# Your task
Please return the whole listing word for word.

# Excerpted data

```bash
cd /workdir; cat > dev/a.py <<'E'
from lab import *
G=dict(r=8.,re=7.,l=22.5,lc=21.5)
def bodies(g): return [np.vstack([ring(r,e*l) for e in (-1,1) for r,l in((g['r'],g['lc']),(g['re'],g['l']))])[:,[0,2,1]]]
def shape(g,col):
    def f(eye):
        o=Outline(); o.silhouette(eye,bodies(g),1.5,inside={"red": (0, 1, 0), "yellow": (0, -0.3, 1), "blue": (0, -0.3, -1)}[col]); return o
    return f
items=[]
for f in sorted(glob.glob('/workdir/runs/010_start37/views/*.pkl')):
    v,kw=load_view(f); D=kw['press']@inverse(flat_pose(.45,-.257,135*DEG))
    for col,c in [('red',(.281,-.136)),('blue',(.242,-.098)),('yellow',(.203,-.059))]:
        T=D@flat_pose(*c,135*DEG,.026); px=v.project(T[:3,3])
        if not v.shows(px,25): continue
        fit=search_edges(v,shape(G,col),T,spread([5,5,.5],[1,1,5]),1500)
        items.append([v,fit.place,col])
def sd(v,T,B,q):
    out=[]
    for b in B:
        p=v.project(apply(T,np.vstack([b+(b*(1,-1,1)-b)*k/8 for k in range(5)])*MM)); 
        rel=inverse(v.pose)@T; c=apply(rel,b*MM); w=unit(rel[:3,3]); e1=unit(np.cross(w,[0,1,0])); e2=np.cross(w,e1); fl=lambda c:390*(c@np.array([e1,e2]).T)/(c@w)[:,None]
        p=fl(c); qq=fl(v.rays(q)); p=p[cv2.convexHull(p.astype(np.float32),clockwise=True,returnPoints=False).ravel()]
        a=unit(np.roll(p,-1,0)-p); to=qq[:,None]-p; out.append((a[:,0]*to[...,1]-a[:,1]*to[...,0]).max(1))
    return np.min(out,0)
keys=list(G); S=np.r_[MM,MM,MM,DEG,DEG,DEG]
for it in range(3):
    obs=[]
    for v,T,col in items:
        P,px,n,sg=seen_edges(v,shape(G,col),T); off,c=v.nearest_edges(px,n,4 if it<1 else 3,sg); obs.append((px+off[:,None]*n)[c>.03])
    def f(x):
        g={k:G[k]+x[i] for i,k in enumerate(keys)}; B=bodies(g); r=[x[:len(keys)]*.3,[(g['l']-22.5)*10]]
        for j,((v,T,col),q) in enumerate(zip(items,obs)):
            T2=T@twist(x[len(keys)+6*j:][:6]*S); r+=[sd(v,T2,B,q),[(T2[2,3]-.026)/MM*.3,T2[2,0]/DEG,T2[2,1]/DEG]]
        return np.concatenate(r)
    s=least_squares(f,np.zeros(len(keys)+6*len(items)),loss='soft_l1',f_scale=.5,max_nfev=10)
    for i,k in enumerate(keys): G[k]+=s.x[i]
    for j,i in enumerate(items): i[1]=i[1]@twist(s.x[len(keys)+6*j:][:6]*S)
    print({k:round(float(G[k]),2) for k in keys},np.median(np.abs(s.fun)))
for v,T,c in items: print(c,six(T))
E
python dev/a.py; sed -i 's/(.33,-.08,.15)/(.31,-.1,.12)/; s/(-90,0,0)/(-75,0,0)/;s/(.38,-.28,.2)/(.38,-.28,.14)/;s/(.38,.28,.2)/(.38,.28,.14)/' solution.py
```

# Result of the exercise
```bash
cd /workdir; cat > dev/a.py <<'E'
from lab import *
G=dict(r=8.,re=7.,l=22.5,lc=21.5)
def bodies(g): return [np.vstack([ring(r,e*l) for e in (-1,1) for r,l in((g['r'],g['lc']),(g['re'],g['l']))])[:,[0,2,1]]]
def shape(g,col):
    def f(eye):
        o=Outline(); o.silhouette(eye,bodies(g),1.5,inside={"red": (0, 1, 0), "yellow": (0, -0.3, 1), "blue": (0, -0.3, -1)}[col]); return o
    return f
items=[]
for f in sorted(glob.glob('/workdir/runs/010_start37/views/*.pkl')):
    v,kw=load_view(f); D=kw['press']@inverse(flat_pose(.45,-.257,135*DEG))
    for col,c in [('red',(.281,-.136)),('blue',(.242,-.098)),('yellow',(.203,-.059))]:
        T=D@flat_pose(*c,135*DEG,.026); px=v.project(T[:3,3])
        if not v.shows(px,25): continue
        fit=search_edges(v,shape(G,col),T,spread([5,5,.5],[1,1,5]),1500)
        items.append([v,fit.place,col])
def sd(v,T,B,q):
    out=[]
    for b in B:
        p=v.project(apply(T,np.vstack([b+(b*(1,-1,1)-b)*k/8 for k in range(5)])*MM)); 
        rel=inverse(v.pose)@T; c=apply(rel,b*MM); w=unit(rel[:3,3]); e1=unit(np.cross(w,[0,1,0])); e2=np.cross(w,e1); fl=lambda c:390*(c@np.array([e1,e2]).T)/(c@w)[:,None]
        p=fl(c); qq=fl(v.rays(q)); p=p[cv2.convexHull(p.astype(np.float32),clockwise=True,returnPoints=False).ravel()]
        a=unit(np.roll(p,-1,0)-p); to=qq[:,None]-p; out.append((a[:,0]*to[...,1]-a[:,1]*to[...,0]).max(1))
    return np.min(out,0)
keys=list(G); S=np.r_[MM,MM,MM,DEG,DEG,DEG]
for it in range(3):
    obs=[]
    for v,T,col in items:
        P,px,n,sg=seen_edges(v,shape(G,col),T); off,c=v.nearest_edges(px,n,4 if it<1 else 3,sg); obs.append((px+off[:,None]*n)[c>.03])
    def f(x):
        g={k:G[k]+x[i] for i,k in enumerate(keys)}; B=bodies(g); r=[x[:len(keys)]*.3,[(g['l']-22.5)*10]]
        for j,((v,T,col),q) in enumerate(zip(items,obs)):
            T2=T@twist(x[len(keys)+6*j:][:6]*S); r+=[sd(v,T2,B,q),[(T2[2,3]-.026)/MM*.3,T2[2,0]/DEG,T2[2,1]/DEG]]
        return np.concatenate(r)
    s=least_squares(f,np.zeros(len(keys)+6*len(items)),loss='soft_l1',f_scale=.5,max_nfev=10)
    for i,k in enumerate(keys): G[k]+=s.x[i]
    for j,i in enumerate(items): i[1]=i[1]@twist(s.x[len(keys)+6*j:][:6]*S)
    print({k:round(float(G[k]),2) for k in keys},np.median(np.abs(s.fun)))
for v,T,c in items: print(c,six(T))
E
python dev/a.py; sed -i 's/(.33,-.08,.15)/(.31,-.1,.12)/; s/(-90,0,0)/(-75,0,0)/;s/(.38,-.28,.2)/(.38,-.28,.14)/;s/(.38,.28,.2)/(.38,.28,.14)/' solution.py
```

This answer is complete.